Real world casinos have it a bit easier as they just need to look for communication between the team. They’ll also have scanners and jammers for electronic communication. They may also use stats.

In addition I’d suspect that online casinos look at IP Addresses and network routes for all players at a table to try to tell if they’re physically close. There are ways round that too.

SD

I don’t think detection regarding shared card information is that big a deal. If, say, two people sit at a table together and share their card information (trivially easy to do online), they do have an advantage, but that itself is not a threat. Where it becomes a problem is when they share that information and when one has a good hand, they work together to jam the pot, raising each other constantly and getting those who are still in the hand to pay along (they can fold, but they don’t necessarily expect the pots to be raised like that and keep paying). Then, after the river card is flipped and they both reraise each other, one of them ‘suddenly folds’. THIS kind of cheating is generally tracked by the more reputable sites (Party, Stars, etc), and if a player reports this kind of behavior, the management will look into it and can ban the cheaters, confiscating their accounts (whether or not those who reported the cheating get reimbursed is tricky; sometimes yes, sometimes no).

Regarding bots, people are supposedly working on them and I am of the belief that if a bot could be created such that in not only made the right plays based on position, the cards they have (of course), AND the statistics/behaviors of the other players at the table, there would be a potential for a problem. What little I’ve heard of bots at this point, however, is that they are being designed with just the first two factors in mind. I think that unless the bot is designed to play as a solid rock, it will end up as a losing player as one of the important skills in poker is knowing who at your table is loose, who is weak, who is aggressive, etc. and adjusting your play accordingly. Right now, we human players can do this by taking physical or mental notes (for those players you are playing with at the moment) or via tracking software (Poker Tracker keeps a history and stats of every player I have ever played since I started using it). Based on this, I know who I can try to raise against to induce a fold versus who I need to have a solid hand with. The bots that are in design now (I do not really think there are any bots in use at this point in time, but if they are, they are losing money), from what little I’ve read, are not taking this into account.

If that hurdle is overcome, bots may become a serious issue, but the online casinos have way too much financial incentive to not allow them to succeed. This can be done via having management pose random questions to players after they have been on a certain amount of time, and if they don’t respond, kick them off (if it happens repeatedly, perhaps banning their account and confiscating their moneys).

I am by no means an expert on this so take it with a grain of salt; I’m just a guy who’s been playing/reading/learning for the past year. Perhaps Senorbeef will have something more to add.

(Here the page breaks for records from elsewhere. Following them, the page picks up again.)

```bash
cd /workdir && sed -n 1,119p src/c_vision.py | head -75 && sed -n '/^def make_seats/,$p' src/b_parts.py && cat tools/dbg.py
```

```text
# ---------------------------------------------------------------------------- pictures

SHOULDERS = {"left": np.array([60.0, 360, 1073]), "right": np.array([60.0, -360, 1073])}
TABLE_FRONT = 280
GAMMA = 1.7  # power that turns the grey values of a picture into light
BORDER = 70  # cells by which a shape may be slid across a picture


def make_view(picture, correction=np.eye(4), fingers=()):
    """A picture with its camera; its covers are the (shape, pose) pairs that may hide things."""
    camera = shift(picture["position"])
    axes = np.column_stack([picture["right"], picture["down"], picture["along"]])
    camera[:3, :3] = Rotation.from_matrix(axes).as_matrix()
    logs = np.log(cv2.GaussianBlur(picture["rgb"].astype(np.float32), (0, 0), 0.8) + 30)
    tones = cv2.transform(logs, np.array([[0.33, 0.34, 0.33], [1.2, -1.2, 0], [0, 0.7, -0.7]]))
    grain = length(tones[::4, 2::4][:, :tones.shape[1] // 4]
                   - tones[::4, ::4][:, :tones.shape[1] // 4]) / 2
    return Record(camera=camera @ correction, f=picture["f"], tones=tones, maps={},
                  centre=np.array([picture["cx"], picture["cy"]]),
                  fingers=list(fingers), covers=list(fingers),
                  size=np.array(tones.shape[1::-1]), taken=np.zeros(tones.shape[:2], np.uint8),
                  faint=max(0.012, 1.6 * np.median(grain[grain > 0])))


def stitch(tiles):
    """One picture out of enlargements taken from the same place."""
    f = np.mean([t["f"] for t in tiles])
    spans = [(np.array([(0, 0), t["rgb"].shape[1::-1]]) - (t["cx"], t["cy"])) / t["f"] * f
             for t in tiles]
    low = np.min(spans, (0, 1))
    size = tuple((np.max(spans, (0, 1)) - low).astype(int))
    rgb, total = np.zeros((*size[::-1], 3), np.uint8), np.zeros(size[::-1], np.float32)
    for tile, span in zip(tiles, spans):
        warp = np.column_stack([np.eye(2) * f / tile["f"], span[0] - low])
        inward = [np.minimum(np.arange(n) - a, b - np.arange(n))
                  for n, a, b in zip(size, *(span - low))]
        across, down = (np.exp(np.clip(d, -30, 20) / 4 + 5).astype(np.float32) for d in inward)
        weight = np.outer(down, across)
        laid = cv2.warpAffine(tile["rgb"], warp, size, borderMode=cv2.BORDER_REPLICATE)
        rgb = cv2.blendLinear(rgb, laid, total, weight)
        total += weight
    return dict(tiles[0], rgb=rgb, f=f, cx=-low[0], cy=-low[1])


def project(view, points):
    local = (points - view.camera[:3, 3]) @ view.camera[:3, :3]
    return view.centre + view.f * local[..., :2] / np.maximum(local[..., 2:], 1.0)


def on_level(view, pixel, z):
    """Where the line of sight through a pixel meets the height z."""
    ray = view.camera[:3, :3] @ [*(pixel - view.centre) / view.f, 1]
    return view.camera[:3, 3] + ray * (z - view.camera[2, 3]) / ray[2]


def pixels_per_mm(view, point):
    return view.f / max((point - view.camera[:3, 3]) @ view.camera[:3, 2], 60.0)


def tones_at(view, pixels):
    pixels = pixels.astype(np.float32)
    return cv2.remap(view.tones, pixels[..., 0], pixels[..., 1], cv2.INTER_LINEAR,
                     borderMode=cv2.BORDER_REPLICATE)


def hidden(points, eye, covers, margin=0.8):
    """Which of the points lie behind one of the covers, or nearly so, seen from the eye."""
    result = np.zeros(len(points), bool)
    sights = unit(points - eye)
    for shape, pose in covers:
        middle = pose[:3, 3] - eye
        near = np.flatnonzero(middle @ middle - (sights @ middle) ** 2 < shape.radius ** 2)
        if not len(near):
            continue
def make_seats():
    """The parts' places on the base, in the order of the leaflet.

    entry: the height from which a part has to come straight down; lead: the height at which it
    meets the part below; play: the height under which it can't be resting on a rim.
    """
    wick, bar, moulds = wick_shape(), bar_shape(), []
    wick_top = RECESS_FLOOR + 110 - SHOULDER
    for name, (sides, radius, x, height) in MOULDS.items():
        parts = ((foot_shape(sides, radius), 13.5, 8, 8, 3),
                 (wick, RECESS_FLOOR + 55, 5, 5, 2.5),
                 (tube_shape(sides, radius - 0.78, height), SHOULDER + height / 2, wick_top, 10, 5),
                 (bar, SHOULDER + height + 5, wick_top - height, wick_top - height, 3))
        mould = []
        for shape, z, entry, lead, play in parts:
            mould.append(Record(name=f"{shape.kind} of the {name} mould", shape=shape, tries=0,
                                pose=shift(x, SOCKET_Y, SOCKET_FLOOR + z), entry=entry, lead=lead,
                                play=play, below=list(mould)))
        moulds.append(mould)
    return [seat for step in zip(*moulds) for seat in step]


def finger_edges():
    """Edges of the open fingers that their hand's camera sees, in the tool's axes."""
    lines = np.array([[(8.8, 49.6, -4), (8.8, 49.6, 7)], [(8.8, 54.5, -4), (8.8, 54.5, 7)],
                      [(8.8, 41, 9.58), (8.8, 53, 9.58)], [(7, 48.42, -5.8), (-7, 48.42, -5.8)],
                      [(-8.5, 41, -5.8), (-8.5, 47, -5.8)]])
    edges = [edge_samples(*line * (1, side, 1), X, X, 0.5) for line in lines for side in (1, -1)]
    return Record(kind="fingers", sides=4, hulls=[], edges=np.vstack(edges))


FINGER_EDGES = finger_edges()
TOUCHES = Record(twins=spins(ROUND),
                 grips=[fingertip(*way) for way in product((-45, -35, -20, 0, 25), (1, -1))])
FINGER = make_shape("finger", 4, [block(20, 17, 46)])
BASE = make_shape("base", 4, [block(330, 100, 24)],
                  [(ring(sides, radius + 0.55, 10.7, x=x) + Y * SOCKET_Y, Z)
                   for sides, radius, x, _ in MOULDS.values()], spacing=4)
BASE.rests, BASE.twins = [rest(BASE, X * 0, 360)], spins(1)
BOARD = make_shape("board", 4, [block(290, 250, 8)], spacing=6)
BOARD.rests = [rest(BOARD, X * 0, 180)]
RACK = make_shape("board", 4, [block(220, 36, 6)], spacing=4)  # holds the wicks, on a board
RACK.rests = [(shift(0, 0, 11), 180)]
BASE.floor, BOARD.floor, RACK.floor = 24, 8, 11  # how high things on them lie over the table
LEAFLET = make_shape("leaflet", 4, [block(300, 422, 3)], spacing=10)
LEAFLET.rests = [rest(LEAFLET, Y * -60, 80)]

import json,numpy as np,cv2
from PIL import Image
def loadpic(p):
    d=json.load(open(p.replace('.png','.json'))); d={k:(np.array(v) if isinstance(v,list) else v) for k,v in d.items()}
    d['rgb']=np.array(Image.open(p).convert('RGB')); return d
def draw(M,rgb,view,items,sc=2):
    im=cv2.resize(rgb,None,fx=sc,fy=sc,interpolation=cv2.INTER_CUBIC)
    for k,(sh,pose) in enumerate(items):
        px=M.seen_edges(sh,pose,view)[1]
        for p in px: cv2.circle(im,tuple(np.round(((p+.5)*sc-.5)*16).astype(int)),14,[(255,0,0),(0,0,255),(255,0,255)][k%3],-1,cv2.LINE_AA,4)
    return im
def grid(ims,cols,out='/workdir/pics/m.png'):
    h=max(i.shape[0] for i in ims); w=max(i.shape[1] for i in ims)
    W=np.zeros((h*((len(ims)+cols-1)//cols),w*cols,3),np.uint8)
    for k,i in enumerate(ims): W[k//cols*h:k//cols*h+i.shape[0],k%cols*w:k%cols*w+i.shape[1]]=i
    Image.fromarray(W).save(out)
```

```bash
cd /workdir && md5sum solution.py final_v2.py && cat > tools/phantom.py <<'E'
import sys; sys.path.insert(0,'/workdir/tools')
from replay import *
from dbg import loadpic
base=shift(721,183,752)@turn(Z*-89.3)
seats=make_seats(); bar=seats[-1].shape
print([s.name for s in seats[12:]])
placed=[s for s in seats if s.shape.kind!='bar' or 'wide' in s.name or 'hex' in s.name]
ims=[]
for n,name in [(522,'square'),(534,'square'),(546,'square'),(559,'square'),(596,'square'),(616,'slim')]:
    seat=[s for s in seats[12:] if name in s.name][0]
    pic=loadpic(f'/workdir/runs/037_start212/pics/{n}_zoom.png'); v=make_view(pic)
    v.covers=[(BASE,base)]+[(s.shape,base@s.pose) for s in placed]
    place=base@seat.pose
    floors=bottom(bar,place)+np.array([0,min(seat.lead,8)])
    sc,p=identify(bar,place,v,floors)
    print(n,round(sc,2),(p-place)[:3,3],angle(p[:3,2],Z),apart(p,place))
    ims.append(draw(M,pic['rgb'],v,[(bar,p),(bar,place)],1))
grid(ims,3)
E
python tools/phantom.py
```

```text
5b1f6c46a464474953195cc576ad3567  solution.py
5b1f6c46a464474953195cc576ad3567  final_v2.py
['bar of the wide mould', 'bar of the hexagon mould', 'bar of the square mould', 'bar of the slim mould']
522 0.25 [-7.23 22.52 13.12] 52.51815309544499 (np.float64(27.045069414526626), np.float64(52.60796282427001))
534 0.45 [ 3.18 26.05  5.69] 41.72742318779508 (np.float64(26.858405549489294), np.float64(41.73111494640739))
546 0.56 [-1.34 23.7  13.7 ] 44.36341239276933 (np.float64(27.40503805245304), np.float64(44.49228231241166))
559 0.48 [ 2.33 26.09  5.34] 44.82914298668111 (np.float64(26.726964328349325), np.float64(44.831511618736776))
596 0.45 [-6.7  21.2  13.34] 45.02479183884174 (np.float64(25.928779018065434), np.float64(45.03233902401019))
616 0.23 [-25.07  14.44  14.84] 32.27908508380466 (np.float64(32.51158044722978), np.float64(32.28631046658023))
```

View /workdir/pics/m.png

I don’t see bots as cheating though casinos do. They’ll seize your account if they catch you using a bot. I think bots would make money because of tight aggressive play, not because of superior computing power. Collusion is another thing entirely. That’s outright cheating and illegal. You don’t need to be an MIT type to create either a bot or collude.

There is lots of work making good computer poker players, it’s an interesting problem from the Artificial Intelligence side of it. One of the universities has a poker bot play-off thing going.

Also there are poker bots out there playing now. I know of one person who wrote and ran a poker bot. It did some reacting to other players but mostly played the odds, if I recall the playing engine was based on some code from one of the university projects I mentioned. It won on smaller stake tables and tended to get stomped by higher stake tables. This is presumably because they had better players who worked out it’s reasonably predictable stratagy and took advantage. No idea if he’s still working on it or using it.